Sometimes, justice needs a little time to find its voice.
Memory Has a Long Shelf Life
People often ask why we keep going back to these cases. We pretend to release these unsolved murders in Ohio stories into silence, but they don’t float away. Letting go is just what we say when we don’t know what else to do.
Some families still hang stockings.
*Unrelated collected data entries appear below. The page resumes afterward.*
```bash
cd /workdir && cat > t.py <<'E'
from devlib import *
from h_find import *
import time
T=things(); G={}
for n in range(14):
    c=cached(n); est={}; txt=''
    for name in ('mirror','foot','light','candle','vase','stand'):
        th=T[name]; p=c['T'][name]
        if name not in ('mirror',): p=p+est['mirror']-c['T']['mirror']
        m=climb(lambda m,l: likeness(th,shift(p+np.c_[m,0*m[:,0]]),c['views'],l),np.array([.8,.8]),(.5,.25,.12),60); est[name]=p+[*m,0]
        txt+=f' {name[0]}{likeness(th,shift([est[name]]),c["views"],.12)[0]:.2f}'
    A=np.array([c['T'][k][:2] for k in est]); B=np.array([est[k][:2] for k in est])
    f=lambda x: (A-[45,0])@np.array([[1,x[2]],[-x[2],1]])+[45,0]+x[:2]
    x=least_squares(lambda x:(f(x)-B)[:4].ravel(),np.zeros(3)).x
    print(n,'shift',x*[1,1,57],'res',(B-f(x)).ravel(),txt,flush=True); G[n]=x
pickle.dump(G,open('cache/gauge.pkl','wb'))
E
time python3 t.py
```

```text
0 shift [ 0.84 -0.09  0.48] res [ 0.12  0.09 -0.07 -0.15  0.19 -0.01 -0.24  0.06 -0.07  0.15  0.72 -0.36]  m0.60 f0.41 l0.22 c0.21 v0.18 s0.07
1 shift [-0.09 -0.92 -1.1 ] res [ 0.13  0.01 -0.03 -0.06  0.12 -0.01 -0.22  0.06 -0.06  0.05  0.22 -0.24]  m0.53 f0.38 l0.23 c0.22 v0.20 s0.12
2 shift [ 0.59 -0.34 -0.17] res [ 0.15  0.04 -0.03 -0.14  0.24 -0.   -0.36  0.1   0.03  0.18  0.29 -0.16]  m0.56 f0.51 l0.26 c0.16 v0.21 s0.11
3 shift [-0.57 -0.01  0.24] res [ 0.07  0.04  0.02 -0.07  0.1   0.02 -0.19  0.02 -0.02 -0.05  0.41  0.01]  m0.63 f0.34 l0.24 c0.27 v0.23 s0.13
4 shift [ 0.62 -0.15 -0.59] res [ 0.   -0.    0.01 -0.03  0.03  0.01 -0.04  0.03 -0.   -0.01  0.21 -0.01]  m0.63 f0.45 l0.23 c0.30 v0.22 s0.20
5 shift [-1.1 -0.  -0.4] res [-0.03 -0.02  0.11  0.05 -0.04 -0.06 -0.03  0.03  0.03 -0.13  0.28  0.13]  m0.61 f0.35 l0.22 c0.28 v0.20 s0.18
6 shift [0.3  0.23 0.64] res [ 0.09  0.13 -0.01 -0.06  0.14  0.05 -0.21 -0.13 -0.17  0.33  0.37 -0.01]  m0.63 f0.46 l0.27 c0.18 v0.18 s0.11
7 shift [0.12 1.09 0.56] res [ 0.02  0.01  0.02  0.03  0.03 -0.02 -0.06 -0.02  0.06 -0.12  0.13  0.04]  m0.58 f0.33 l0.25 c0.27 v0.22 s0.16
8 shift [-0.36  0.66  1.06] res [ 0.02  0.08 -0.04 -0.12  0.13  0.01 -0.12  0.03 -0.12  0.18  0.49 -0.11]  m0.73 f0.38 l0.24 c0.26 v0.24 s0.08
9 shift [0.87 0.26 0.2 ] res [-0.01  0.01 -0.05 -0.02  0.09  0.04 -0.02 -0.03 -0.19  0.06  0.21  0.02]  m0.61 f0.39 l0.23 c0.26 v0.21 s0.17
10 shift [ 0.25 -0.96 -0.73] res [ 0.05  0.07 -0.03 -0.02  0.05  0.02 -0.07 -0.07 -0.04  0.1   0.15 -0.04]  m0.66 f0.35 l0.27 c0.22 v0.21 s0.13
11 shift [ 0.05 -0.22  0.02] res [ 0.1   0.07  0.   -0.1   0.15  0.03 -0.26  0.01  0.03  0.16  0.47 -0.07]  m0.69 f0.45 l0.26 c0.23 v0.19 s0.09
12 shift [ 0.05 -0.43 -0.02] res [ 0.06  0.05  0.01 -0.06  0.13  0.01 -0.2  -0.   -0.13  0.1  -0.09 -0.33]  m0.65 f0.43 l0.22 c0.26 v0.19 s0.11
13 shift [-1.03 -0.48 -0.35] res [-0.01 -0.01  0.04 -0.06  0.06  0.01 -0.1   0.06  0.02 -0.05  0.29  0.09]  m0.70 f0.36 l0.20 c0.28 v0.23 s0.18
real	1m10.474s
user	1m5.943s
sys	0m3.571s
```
Still set extra plates at the holiday table. Still wake up from dreams where the missing child is whole again. In Ohio, a few towns host yearly memorials. They gather in silence. Light candles. Carry old photographs through familiar streets. It’s not for the media. It’s for them.
That flyer stayed up for years. Weathered, torn, half-forgotten. Her face stared out from under layers of rain and sun. She’d be older than I am now. No one ever took it down. Not once. That tells you everything.
Writers—many of them Missouri authors—keep printing these stories. Not to glamorize, but to ensure the victims don’t vanish a second time.
To write is to bear witness.
Some Truths Don’t Come with Answers
Closure is something we talk about like it’s a box we can check. Life doesn’t clean up after itself. Not really.
Thinking about the unsolved murders in Ohio, it’s not the killers that are mostly sought out but the hearts it caused distress to. Just the emptiness they left behind. The unanswered phones. The birthdays with no guests. The mothers who still pause when they hear a knock at the door.
Some stories never wrap up neatly. No twist ending. No courtroom drama. Just a question that lives on in whoever heard it.
But that doesn’t mean we stop telling the story. Sometimes, the telling is the justice. And in that telling, we promise not to forget.